LA HORA INTERIOR
4. El día en que John Keats murió
Si la poesía no surge con la misma naturalidad que las hojas del árbol, es mejor que no nazca de ningún otro modo. Esto escribió John Keats, poeta inglés, en una de esas mañanas de verano de Hampstead, Londres, en las que la poesía se imbuía como una medicina para curar los apuros del corazón, de esa víscera noble, en palabras de María Zambrano, que lleva un espacio secreto y misterioso que en ocasiones se abre. Keats, lector ferviente de Milton y de Shakespeare, y que pidió diez años de creación, no es más que la tenue humareda de una llama que ardió, infatigable, en la locura de eso que nombramos como romanticismo. En un viaje hecho a la cascada de Ambleside, noroeste de Inglaterra, pudo escribir estas líneas cuyo significado revela a un hombre entregado por completo a los siempre tensos placeres de la escritura: “Aprenderé poesía aquí y desde ahora escribiré más que nunca, impulsado tan solo por el cometido abstracto de añadir una pizquita más a esa masa de belleza que los espíritus selectos cosechan de estos magníficos materiales al dotarlos de una existencia etérea para recreo de nuestros semejantes”.
Afectado por la tisis, esa enfermedad de poetas, esa abrupta afección pulmonar, Keats dio reposo a su joven cuerpo en una vieja edificación que da a la Piazza di Spagna en Roma. Aire cálido, vestigios de oleaje marino que únicamente solidifican el respirar y preparan una recaída un tanto más humana, fueron testigos de la última noche del poeta, la noche del 23 de febrero de 1821 cuya hondura y pesadez resumieron una vida entregada a la creación de una poesía de las más auténticas, valiosas y memorables del siglo XIX.

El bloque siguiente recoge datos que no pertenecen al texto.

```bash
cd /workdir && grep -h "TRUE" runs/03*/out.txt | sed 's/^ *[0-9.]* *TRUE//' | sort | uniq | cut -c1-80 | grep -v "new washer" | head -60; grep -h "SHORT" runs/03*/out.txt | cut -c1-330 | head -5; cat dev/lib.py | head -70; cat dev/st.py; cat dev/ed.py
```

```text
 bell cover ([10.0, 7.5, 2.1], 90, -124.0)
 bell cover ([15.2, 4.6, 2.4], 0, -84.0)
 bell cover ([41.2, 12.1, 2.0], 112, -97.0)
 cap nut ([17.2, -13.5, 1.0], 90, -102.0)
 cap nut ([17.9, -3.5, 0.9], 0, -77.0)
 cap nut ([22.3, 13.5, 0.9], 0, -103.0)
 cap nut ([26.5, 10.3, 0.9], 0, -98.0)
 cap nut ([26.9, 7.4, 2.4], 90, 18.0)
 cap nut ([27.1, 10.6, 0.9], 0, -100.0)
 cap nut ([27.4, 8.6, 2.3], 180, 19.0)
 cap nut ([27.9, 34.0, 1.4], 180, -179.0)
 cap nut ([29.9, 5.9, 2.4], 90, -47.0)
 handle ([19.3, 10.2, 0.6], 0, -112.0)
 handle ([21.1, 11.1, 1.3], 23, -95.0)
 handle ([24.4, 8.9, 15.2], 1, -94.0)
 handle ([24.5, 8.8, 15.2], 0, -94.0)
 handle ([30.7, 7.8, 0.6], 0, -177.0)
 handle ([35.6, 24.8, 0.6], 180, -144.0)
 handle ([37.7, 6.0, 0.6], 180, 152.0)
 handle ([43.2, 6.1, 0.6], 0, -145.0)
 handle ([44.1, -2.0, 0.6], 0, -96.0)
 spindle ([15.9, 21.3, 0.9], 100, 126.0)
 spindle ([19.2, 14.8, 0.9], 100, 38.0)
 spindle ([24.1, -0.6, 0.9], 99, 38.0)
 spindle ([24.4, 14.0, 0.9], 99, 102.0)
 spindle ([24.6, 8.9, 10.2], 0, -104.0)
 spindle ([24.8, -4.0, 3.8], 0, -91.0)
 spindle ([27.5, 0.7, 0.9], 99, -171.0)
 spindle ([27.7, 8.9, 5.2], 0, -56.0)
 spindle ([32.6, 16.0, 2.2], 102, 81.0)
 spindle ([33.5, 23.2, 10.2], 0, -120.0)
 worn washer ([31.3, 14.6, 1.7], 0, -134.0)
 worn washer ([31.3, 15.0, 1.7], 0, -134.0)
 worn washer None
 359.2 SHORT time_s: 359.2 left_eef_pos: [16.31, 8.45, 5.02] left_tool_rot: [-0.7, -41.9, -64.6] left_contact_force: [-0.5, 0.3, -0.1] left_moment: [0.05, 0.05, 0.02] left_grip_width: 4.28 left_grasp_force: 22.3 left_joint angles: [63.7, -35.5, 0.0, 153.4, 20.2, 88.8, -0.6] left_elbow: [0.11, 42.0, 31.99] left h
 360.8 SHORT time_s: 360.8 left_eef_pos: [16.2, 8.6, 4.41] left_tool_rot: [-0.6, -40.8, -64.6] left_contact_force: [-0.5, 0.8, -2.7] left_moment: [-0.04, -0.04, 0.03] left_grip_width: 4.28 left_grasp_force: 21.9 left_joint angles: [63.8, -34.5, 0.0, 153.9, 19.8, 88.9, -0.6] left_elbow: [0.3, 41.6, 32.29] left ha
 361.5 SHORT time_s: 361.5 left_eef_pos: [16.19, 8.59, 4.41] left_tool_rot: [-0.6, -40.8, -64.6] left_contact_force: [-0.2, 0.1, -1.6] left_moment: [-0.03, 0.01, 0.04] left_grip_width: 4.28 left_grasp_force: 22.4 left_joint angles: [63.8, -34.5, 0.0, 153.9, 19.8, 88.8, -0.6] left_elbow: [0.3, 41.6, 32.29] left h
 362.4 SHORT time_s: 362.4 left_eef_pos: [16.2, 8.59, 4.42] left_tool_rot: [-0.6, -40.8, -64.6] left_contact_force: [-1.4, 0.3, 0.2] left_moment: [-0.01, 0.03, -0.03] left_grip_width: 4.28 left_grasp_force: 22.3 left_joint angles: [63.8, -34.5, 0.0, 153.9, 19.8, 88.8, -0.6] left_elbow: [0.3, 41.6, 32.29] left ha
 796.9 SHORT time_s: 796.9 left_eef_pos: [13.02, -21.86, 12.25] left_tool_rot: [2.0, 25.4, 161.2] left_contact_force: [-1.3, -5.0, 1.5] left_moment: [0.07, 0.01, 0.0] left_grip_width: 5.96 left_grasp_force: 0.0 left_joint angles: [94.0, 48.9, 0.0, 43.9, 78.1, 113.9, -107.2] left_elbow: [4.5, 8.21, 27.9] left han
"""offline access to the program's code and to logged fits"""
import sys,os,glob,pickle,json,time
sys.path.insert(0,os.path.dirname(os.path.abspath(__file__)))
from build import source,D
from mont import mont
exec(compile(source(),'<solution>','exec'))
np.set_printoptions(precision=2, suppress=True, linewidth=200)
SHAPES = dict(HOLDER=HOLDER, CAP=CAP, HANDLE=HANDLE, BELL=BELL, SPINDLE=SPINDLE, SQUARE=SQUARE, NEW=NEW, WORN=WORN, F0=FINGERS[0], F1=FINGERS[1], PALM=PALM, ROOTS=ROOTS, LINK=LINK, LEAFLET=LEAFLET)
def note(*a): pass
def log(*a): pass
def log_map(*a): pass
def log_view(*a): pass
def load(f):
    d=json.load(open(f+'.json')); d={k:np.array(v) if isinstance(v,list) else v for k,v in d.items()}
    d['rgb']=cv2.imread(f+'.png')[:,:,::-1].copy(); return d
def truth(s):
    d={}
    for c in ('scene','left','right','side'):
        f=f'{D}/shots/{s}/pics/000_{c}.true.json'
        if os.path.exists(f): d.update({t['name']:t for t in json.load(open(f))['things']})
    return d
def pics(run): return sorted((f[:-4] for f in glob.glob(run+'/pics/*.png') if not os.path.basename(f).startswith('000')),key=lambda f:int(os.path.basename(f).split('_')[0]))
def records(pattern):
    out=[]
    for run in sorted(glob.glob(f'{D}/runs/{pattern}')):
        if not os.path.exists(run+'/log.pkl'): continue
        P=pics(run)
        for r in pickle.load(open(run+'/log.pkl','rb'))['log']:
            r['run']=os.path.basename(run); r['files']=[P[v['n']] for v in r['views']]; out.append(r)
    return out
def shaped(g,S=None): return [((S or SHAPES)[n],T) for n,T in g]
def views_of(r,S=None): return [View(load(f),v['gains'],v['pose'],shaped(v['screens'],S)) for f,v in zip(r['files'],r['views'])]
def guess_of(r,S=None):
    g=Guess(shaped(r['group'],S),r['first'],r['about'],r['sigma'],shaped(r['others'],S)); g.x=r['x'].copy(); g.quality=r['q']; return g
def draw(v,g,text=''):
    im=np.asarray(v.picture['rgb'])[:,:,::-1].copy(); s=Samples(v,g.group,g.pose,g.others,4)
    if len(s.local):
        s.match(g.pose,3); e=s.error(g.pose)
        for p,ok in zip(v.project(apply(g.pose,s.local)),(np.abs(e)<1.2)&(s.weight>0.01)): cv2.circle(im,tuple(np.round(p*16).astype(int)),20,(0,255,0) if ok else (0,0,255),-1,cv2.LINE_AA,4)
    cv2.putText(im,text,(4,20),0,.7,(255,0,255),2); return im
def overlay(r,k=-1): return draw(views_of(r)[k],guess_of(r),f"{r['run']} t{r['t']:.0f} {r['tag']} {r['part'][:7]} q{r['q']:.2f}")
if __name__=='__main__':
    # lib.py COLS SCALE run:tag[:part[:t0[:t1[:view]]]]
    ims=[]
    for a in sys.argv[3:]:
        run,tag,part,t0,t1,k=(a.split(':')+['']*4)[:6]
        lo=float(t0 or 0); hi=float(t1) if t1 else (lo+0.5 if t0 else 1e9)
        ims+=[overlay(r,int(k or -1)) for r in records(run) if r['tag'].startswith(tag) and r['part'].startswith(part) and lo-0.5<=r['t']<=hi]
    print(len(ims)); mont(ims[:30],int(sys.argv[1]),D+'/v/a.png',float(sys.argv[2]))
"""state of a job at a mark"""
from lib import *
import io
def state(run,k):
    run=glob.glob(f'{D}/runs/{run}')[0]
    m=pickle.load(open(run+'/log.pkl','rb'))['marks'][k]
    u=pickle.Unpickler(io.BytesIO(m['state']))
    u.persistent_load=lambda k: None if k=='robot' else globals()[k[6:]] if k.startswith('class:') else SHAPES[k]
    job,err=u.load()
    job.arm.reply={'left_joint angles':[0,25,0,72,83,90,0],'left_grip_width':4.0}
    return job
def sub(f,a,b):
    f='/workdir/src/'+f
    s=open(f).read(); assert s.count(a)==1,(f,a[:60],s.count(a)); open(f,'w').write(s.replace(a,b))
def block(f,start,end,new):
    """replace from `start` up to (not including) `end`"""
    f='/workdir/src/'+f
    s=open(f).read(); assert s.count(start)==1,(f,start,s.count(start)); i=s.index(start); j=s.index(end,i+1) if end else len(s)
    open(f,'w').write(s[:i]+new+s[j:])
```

Joseph Severn, pintor y fiel amigo de Keats hasta los últimos instantes, dejó escrita una nota donde se conservan algunas palabras que precedieron a la muerte del poeta. “Severn, yo… incorpórame… me estoy muriendo… moriré tranquilamente… No te asustes… sé fuerte… y gracias a Dios que esto se acaba”. Su espíritu, cargado aún de sensaciones, ingresa ahora a un estado de calma y de gran paz.
Todo es un reflejo, todo hombre busca la fuente inmóvil de su alma en el frío esqueleto de los días. Keats, que murió a los 26 años, enamorado y creyéndose un fracasado, auscultó una poesía que se inclinaba más al mito de la sensación que a la dominación del pensamiento, vio verdadera belleza en las más humilde manifestación de tristeza, escuchó, como nadie lo ha hecho, el canto del ruiseñor para elevarse en “las alas invisibles de la poesía” y luego aceptar que todo signo de velada verdad es una fina melodía que nos inclina al dulce morir. Vivió entre los dones de la voluntad, la sombra de la incertidumbre y la intensidad de la melancolía
Si en su Endymion escribió: “… ¡Me aferré / a la nada, amé a una nada, nada vi ni sentí / más que un gran ensueño¡”, en un poema escrito para su amada, Fanny Browne, expresa: “… no te quedes ni con un átomo de átomos o muero, / o sigo viviendo, quizás, como tu mísero esclavo”. La vida es un misterio, un arrebato que nos prodigamos, una oscuridad que nos atrevemos a iluminar un poco; no por ello se deja de amar o de sentir el mundo, no por ello se deslinda ese humano deseo de contemplar una tarde de rojos arreboles o de hundir el sueño en los brazos de la noche.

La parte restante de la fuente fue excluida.